A third type of motive that guides self-relevant information processing is self-assessment, namely, the motive to hold accurate self-views that can help one predict the outcomes of future decisions and self-improvement attempts. When self-assessment goals regulate behavior, individuals will prefer diagnostic information regardless of whether it is positive or negative. Self-assessment may also lead to undertaking intermediate difficulty tasks. These tasks are diagnostic of one’s ability because success is more likely given high ability, whereas failure is more likely given low ability. Easy or difficult tasks are nondiagnostic, because success on easy tasks and failure on difficult ones are highly likely regardless of one’s ability level.

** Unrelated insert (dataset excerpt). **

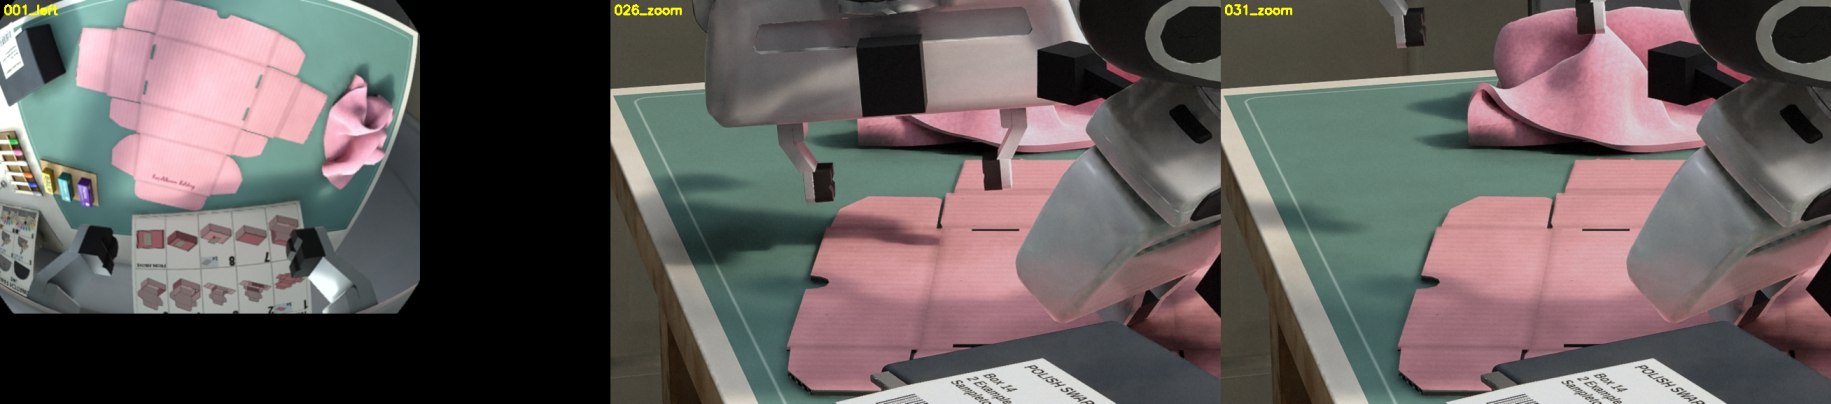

As in dispositional hypothesis testing, whether one will engage in diagnostic testing of self-relevant information depends on cognitive and motivational factors. Individuals are more likely to seek diagnostic feedback when they perceive the feedback as pertaining to changeable abilities rather than fixed abilities. This is particularly true for individuals who are uncertain or think that their ability is relatively low. Another factor that has been found to facilitate diagnostic self-assessment is positive mood. Individuals in a positive mood seek positive as well as negative feedback. In contrast, individuals in a neutral or negative mood tend to prefer positive, self-enhancing feedback. It has been proposed that positive mood buffers against the immediate emotional costs of negative feedback and attunes individuals to the long-term, learning benefits of diagnostic feedback.

References:

  1. Trope, Y., Ferguson, M., & Raghunathan, R. (2001). Mood as a resource in processing self-relevant information. In J. P. Forgas (Ed.), Handbook of affect and social cognition (pp. 256-274). Mahwah, NJ: Erlbaum.
  2. Trope, Y., Gervey, B., & Bolger, N. (2003). The role of perceived control in overcoming defensive self-evaluations. Journal of Experimental Social Psychology, 39, 407-419.
  3. Trope, Y., & Liberman, A. (1996). Social hypothesis testing: Cognitive and motivational mechanisms. In E. T. Higgins & A. W. Kruglanski (Eds.), Social psychology: Handbook of basic principles (pp. 239-270). New York: Guilford Press.
  4. Trope, Y., & Mackie, D. (1987). Sensitivity to alternatives in social hypothesistesting. Journal of Experimental Social Psychology, 23, 445-459.